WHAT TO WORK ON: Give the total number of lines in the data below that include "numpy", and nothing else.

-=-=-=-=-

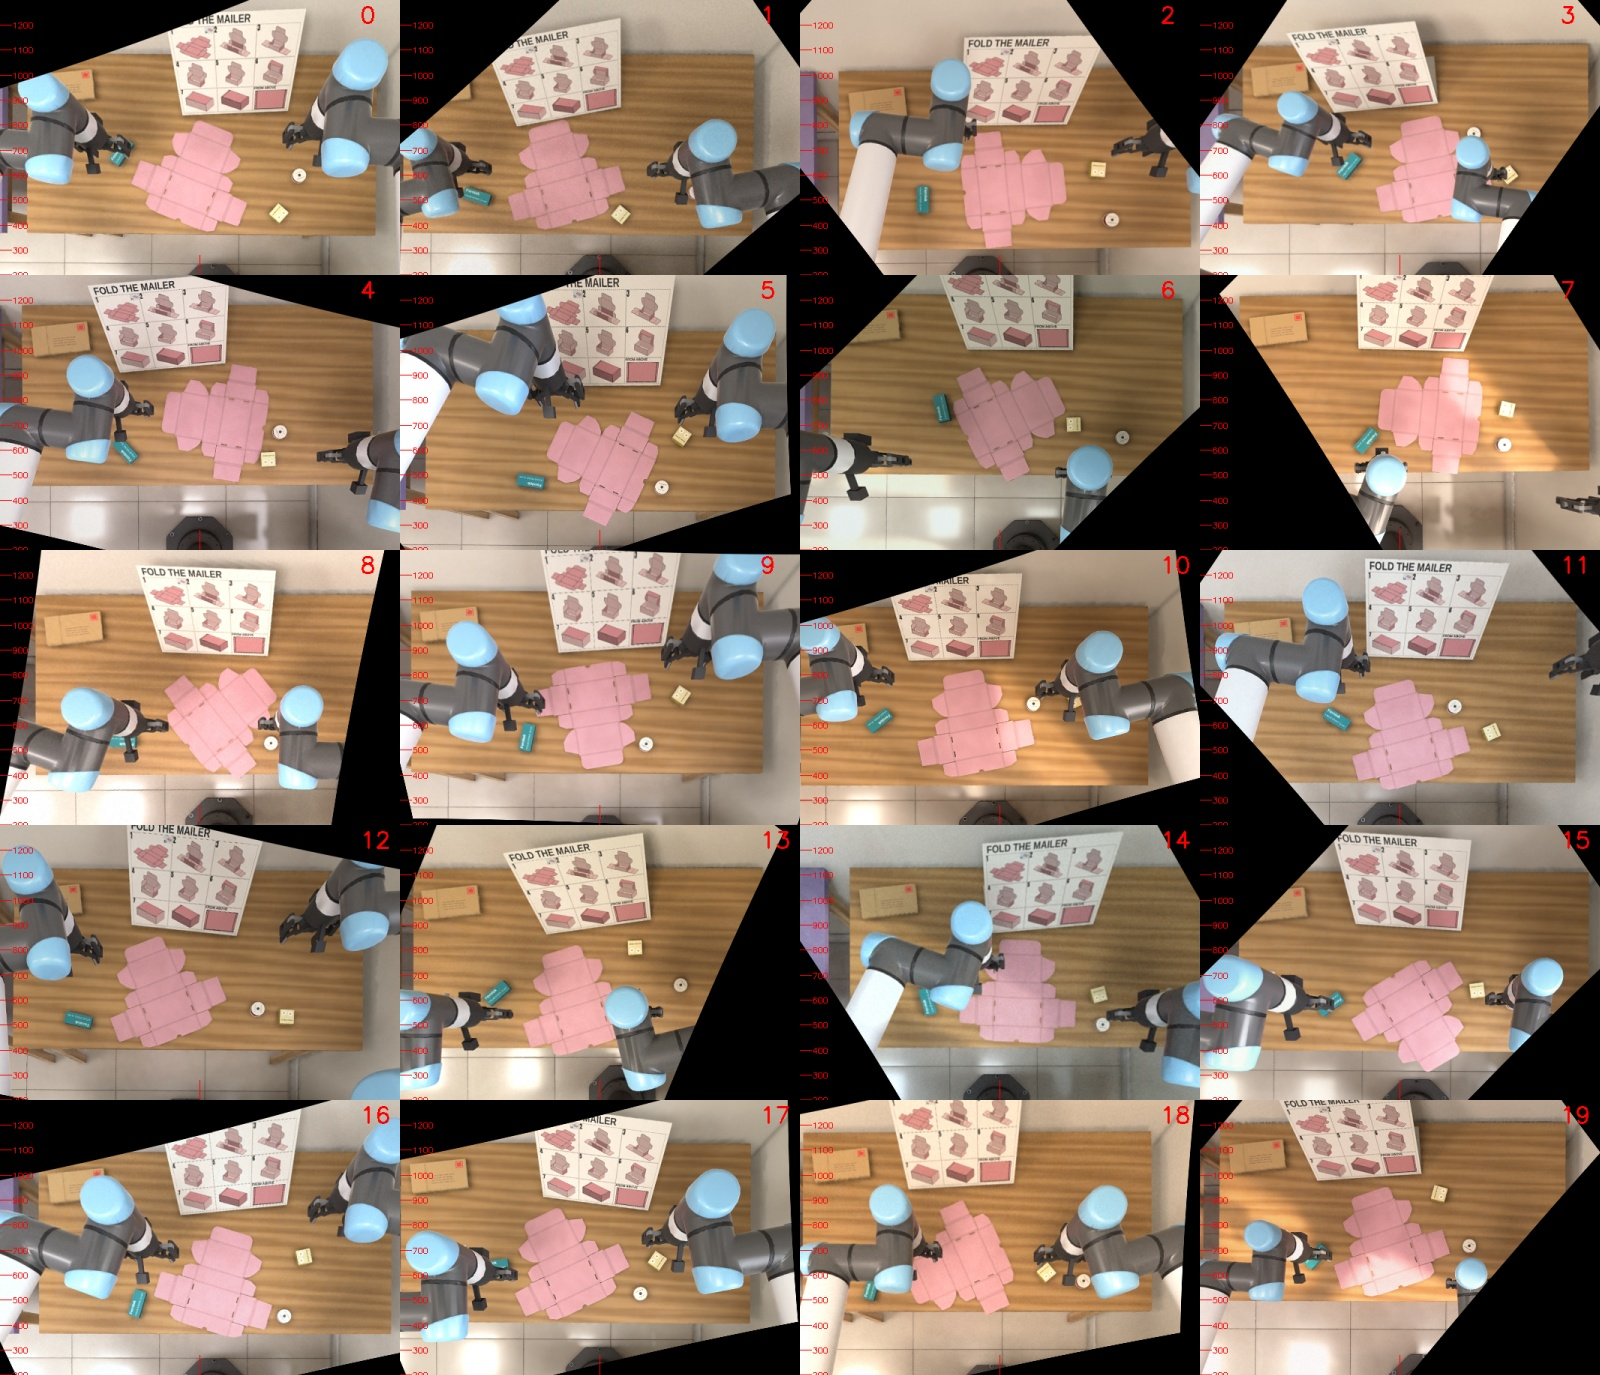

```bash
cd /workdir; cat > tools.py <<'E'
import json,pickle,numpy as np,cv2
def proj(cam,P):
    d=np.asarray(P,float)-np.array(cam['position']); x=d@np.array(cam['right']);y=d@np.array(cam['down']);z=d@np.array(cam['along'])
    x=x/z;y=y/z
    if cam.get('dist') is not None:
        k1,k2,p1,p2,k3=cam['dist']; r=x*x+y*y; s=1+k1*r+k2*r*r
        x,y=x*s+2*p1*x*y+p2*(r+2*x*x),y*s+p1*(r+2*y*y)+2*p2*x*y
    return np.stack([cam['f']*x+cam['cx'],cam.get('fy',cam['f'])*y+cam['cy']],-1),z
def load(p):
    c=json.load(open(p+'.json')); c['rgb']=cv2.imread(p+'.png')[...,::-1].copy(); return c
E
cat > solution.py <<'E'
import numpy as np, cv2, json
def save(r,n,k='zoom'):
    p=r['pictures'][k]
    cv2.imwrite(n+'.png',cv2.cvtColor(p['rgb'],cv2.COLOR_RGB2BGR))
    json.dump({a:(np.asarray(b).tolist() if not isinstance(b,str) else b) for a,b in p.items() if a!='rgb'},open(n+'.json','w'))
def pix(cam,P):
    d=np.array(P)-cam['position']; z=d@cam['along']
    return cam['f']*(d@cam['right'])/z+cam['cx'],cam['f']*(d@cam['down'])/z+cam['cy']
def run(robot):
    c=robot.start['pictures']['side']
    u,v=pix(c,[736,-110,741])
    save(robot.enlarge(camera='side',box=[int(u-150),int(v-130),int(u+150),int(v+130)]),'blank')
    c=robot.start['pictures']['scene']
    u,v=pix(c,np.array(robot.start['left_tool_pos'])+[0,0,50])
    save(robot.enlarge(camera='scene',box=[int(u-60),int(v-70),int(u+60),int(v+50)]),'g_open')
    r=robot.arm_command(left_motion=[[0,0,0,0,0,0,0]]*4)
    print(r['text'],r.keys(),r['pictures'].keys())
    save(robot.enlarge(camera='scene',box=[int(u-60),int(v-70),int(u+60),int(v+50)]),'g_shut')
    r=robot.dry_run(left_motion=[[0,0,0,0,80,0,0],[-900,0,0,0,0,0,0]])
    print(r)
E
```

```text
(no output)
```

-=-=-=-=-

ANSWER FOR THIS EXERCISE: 2